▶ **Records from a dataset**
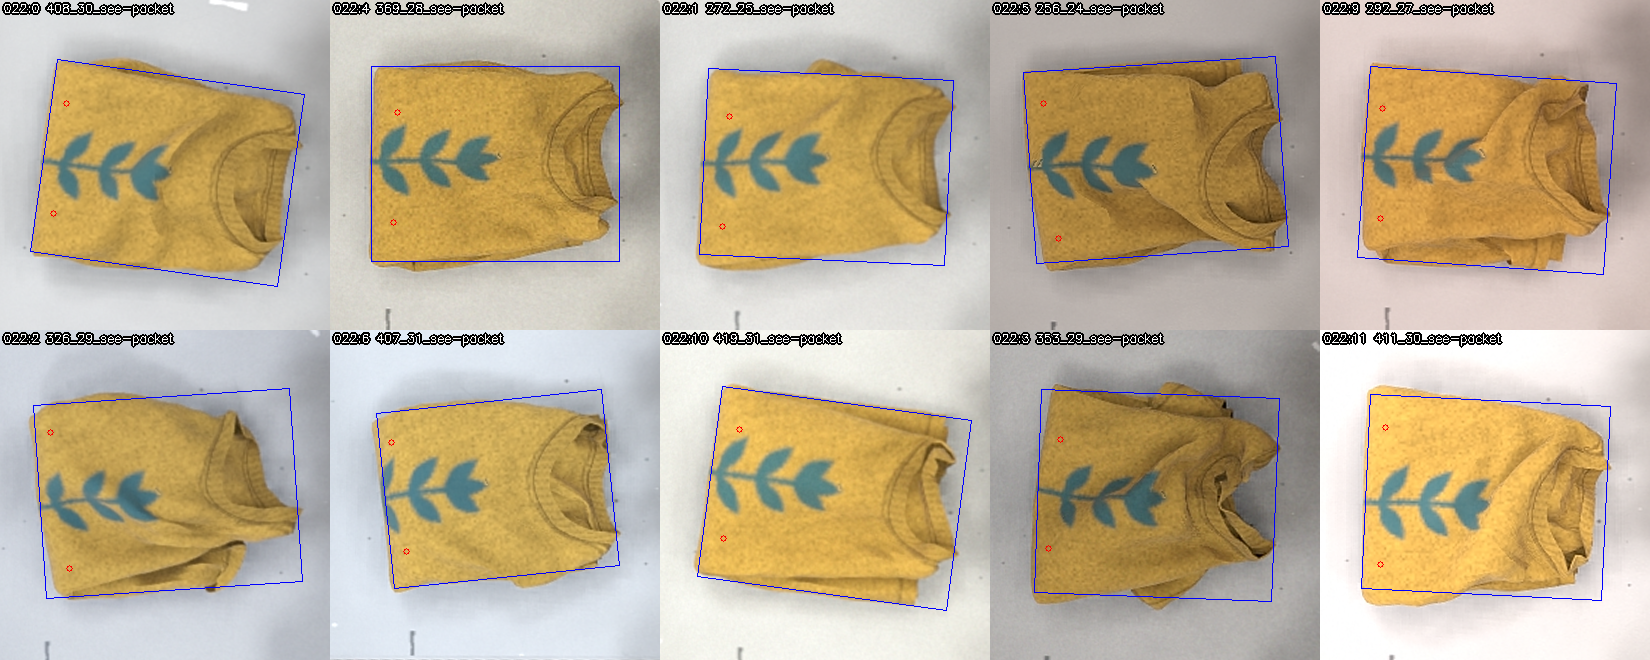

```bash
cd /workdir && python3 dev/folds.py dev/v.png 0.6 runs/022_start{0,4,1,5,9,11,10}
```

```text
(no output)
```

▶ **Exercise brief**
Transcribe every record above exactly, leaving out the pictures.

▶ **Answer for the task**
```bash
cd /workdir && python3 dev/folds.py dev/v.png 0.6 runs/022_start{0,4,1,5,9,11,10}
```

```text
(no output)
```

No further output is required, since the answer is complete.